Namun gejala batuk pilek yang dominan pada campak biasanya ringan atau bahkan tidak ada pada PK. Gejala lain yang timbul adalah kedua mata merah, tapi tanpa kotoran (belekan), pembengkakan kelenjar getah bening di salah satu sisi leher sehingga kadang diduga  penyakit gondong (parotitis), lidah merah menyerupai stroberi, bibir juga merah dan kadang pecah-pecah, telapak tangan dan kaki merah dan agak membengkak. Kadang anak mengeluh nyeri pada persendian. Pada fase penyembuhan terjadi pengelupasan kulit di ujung jari tangan serta kaki dan kemudian timbul cekungan berbentuk garis melintang pada kuku kaki dan tangan (garis Beau).

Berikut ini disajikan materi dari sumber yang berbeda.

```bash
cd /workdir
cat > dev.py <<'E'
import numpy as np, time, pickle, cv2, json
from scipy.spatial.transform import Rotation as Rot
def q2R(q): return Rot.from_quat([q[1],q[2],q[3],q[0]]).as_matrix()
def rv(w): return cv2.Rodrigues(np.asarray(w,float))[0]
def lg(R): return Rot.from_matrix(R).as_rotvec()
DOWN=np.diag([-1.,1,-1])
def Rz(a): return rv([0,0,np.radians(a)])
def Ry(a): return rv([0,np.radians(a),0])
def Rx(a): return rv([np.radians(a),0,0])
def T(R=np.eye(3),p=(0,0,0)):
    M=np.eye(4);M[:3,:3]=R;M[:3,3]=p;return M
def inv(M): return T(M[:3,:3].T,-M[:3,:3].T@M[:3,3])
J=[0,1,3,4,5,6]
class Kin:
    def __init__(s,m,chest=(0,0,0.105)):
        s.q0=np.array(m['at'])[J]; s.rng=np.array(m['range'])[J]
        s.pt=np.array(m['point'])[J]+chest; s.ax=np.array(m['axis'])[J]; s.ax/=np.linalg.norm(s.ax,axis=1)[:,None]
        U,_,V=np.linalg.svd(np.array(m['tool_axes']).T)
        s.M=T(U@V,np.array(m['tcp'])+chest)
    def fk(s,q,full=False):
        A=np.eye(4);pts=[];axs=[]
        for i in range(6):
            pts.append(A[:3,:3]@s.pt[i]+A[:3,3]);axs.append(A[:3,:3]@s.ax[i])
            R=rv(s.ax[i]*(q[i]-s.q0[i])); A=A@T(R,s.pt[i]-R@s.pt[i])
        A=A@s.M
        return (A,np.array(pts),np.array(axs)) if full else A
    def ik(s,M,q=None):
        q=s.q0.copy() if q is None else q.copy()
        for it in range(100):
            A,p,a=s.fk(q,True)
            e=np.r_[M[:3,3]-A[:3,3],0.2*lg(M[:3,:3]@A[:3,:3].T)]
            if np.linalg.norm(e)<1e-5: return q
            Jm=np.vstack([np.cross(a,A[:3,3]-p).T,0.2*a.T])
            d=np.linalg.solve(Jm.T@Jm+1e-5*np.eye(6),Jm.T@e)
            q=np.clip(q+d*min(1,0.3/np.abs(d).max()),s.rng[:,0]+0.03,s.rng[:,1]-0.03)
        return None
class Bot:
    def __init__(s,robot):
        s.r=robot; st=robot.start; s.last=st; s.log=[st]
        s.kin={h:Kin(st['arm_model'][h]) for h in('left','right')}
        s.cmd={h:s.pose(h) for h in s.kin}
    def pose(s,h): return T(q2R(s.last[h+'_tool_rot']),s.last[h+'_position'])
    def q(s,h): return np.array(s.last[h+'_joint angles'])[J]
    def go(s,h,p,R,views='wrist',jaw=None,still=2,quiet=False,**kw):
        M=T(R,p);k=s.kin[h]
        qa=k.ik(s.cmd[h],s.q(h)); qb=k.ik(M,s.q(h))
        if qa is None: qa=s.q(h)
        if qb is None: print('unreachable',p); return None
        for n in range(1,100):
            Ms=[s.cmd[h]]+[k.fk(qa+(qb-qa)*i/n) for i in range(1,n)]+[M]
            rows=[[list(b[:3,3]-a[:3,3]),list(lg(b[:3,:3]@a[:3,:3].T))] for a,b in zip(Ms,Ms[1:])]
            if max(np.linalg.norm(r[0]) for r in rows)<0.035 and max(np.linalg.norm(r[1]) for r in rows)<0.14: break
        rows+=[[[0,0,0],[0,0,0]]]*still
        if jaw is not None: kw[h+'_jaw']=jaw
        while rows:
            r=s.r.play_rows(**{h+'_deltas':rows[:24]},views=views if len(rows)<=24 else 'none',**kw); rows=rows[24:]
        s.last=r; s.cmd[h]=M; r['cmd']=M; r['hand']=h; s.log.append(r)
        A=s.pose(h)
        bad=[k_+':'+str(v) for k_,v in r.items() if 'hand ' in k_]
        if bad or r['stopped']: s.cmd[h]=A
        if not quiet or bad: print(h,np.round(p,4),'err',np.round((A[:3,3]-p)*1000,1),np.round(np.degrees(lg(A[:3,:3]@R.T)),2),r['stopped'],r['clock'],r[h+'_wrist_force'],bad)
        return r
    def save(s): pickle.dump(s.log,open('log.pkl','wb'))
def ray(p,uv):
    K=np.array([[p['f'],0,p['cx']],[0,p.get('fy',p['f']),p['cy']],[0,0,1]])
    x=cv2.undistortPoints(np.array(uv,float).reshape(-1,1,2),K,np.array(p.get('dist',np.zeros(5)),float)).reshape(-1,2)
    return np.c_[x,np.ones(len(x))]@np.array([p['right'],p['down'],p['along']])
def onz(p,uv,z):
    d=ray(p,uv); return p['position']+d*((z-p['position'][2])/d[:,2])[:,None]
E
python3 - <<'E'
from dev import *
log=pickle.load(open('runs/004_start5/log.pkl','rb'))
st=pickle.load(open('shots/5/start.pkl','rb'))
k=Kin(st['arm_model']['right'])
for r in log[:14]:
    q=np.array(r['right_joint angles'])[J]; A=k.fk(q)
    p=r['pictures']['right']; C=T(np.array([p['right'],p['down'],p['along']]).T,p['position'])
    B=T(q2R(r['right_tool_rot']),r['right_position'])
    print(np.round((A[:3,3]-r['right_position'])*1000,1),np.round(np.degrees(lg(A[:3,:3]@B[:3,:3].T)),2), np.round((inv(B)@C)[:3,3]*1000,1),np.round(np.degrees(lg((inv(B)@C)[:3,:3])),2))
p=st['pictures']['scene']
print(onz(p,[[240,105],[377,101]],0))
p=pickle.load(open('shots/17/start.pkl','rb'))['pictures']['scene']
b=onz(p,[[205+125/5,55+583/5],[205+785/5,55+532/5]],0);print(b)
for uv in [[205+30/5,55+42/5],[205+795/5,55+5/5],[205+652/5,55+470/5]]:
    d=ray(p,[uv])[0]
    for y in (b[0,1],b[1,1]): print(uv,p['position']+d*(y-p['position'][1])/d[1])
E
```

Penderita PK harus dirawat inap di rumah sakit dan mendapat pengawasan dari dokter ahli jantung anak. Komplikasi yang paling ditakutkan adalah pada jantung (terjadi pada 20-40 persen penderita) karena dapat merusak pembuluh nadi koroner. Komplikasi ke jantung biasanya mulai terjadi setelah hari ke 7-8 sejak awal timbulnya demam.

Pada awalnya dapat terjadi pelebaran pembuluh ini kemudian bisa terjadi penyempitan bagian dalam atau sumbatan. Akibatnya aliran darah ke otot jantung terganggu sehingga dapat menimbulkan kerusakan pada otot jantung yang dikenal sebagai infark miokard. Pemeriksaan jantung menjadi hal yang sangat penting termasuk EKG dan ekokardiografi (USG jantung). Kadang  ultrafast CT scan, MRA (Magnetic Resonance Angiography) maupun kateterisasi jantung diperlukan pada kasus yang berat. Pemeriksaan laboratorium untuk penyakit ini tidak ada yang khas.

Biasanya jumlah sel darah putih, laju endap darah dan C Reactive protein  meningkat pada fase akut. Jadi diagnosis ditegakkan  atas dasar gejala dan tanda klinis semata sehingga  pengalaman dokter sangat dibutuhkan. Pada fase penyembuhan,  trombosit darah  meningkat dan ini akan memudahkan terjadinya trombus atau bekuan darah yang menyumbat pembuluh koroner jantung.